Nun signalisierte, wie die Zeitung schreibt, der vierte Zivilsenat des Stuttgarter Oberlandesgericht Annen und seinen Anwaelten gestern Morgen, dass er durchaus der Argumentation des Heilbronner Gerichtes folgen koenne. Mit dem Flugblatt koenne der Eindruck entstehen, der Frauenarzt tue etwas Verbotenes und verstosse gegen das Gesetz, sagte die Vorsitzende Richterin Dr. Heidi Sulzberger-Schmitt laut der "Heilbronner Stimme". Das sei aber nicht der Fall. Beisitzer Dr. Juergen Herdrich betonte dem Blatt zufolge, dass der Zivilsenat ausdruecklich nicht darueber entscheide, ob Abtreibungen nun rechtswidrig seien oder nicht. Es gehe lediglich um eine Abwaegung zwischen den Persoenlichkeitsrechten des Frauenarztes und Guenter Annens grundgesetzliches verbrieftes Recht auf freie Meinungsaeusserung.

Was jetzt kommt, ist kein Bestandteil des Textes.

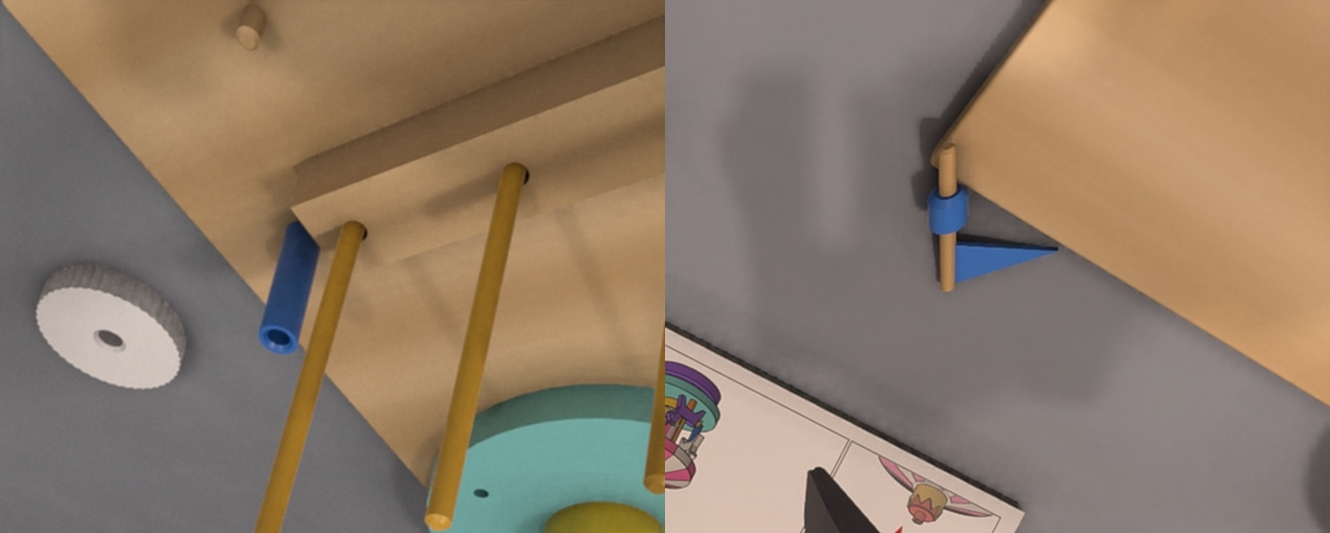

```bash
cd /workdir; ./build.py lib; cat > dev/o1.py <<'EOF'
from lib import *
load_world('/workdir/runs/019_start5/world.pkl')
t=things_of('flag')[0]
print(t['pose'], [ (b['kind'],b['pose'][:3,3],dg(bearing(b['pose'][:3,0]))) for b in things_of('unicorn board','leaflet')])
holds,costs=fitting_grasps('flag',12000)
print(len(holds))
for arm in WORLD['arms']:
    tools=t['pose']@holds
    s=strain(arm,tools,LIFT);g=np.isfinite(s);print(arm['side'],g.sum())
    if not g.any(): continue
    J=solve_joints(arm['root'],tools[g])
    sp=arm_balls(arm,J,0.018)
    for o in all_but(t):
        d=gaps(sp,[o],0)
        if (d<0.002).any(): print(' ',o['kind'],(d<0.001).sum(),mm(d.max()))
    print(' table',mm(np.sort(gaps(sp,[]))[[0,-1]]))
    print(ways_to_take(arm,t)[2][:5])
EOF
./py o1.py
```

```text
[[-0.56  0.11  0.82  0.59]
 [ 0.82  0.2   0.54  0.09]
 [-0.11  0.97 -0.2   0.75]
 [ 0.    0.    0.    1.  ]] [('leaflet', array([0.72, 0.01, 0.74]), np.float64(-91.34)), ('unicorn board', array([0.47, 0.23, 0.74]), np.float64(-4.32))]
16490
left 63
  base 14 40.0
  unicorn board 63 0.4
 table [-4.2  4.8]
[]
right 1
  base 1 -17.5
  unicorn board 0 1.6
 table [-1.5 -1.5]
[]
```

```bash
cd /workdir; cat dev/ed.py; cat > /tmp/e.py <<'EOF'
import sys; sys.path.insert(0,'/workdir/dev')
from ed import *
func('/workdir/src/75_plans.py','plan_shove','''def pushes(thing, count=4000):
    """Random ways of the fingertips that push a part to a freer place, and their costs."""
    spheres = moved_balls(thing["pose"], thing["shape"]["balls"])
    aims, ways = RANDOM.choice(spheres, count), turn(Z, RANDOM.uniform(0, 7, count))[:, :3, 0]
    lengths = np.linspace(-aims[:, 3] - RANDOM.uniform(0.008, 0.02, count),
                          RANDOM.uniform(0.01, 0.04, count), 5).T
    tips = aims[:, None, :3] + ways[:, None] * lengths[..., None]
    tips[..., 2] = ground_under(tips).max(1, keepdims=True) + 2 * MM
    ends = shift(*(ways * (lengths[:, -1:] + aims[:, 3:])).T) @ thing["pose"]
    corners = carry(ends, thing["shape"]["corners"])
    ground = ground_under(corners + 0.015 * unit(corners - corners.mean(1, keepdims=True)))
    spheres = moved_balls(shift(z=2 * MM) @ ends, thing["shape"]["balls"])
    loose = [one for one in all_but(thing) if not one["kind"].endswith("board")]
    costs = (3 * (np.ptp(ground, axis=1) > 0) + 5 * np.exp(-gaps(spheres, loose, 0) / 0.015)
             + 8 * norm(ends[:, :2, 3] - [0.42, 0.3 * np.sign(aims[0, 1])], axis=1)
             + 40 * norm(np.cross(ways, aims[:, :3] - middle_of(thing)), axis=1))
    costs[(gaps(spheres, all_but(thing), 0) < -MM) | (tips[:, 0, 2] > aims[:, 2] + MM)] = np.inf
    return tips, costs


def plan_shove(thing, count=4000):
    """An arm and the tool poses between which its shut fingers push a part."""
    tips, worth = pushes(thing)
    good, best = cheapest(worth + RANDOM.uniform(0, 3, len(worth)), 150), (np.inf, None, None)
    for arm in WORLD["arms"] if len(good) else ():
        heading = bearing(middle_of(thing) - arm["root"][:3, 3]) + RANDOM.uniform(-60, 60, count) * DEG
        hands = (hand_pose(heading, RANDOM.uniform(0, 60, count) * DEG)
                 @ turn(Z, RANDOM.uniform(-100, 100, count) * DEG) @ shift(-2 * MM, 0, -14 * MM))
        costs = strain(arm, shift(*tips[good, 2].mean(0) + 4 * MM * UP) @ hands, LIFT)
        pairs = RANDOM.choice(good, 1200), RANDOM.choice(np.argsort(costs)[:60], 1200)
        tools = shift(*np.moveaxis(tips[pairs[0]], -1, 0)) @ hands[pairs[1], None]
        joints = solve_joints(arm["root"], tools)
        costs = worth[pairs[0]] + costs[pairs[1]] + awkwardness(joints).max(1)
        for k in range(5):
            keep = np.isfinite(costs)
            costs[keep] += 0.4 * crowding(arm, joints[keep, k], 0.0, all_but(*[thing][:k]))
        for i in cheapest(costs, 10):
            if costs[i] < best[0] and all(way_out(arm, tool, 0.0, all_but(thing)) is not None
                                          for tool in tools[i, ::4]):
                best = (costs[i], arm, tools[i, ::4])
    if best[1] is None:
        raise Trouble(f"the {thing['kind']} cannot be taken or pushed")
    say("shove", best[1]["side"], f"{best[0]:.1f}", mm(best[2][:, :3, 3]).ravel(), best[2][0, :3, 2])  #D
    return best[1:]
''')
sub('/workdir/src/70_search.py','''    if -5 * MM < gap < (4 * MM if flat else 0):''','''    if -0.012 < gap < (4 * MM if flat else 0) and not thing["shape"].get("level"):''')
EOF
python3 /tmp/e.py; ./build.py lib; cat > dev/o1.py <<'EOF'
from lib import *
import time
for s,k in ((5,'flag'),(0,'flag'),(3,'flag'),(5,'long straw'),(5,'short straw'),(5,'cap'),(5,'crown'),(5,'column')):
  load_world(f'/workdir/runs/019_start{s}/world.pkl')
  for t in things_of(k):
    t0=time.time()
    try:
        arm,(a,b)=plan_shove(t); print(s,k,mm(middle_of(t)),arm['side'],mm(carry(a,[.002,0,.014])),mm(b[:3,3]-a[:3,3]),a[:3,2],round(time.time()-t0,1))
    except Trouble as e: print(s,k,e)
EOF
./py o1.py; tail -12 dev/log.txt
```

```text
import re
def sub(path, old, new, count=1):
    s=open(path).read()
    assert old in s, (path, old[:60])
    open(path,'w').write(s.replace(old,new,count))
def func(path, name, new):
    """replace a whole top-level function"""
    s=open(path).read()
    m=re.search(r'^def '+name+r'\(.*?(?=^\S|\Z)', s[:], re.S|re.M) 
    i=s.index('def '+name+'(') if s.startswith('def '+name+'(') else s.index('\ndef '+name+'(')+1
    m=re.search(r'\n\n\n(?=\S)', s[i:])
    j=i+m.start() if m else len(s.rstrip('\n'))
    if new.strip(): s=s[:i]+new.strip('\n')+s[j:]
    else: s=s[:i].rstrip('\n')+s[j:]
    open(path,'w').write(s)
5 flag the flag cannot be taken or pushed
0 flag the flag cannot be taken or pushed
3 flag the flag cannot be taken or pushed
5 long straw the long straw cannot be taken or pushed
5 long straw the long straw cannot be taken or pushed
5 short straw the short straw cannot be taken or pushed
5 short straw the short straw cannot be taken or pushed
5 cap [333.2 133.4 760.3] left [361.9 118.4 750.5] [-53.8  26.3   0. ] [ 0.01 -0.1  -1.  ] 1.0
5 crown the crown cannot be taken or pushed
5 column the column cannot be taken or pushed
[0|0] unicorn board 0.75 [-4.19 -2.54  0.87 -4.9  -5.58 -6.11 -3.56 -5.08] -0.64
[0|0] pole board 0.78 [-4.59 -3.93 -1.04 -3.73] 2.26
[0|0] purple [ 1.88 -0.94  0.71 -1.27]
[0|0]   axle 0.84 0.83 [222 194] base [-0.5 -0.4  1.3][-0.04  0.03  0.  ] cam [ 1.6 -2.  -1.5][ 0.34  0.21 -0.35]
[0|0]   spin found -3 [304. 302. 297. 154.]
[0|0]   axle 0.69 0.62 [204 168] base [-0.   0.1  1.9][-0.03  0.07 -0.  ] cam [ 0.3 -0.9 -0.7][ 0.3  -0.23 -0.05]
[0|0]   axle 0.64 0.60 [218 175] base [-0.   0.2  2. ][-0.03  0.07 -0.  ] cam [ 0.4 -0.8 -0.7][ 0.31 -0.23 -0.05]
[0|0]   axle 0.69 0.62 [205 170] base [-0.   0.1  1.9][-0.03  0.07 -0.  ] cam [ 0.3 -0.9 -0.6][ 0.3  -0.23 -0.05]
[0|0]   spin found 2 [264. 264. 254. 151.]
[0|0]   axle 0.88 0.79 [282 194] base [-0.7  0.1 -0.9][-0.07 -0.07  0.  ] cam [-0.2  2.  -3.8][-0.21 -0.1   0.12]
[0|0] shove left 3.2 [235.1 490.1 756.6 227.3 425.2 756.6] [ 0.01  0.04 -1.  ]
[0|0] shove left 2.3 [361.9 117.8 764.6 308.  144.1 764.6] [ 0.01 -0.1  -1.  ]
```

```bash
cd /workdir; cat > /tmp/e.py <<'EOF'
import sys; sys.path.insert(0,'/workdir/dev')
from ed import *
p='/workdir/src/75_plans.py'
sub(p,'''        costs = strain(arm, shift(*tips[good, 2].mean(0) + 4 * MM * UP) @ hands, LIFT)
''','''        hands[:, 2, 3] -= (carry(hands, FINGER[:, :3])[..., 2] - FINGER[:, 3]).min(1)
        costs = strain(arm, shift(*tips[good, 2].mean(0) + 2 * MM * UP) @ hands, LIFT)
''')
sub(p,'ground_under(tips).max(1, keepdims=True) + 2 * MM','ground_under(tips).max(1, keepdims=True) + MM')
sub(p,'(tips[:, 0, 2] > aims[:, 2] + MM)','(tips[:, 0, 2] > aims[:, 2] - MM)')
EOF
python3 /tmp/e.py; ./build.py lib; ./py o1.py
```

Annen erklaerte nach dem Gerichtstermin laut der Zeitung, dass er in seinem Flugblatt lediglich die Sprache des Bundesverfassungsgerichts benutzt habe. "Und das soll mir jetzt verboten werden." Der Anwalt des Frauenarztes sagte, sein Mandant empfinde den Protest als einen Versuch, die Frauen ins finstere Mittelalter der Engelmacherei zurueck zu treiben. Das Urteil soll erst am 8. Mai verkuendet werden, so das Blatt weiter.

Nach dem Gerichtstermin demonstrierte Guenter Annen stundenlang vor der Praxis des Heilbronner Frauenarztes.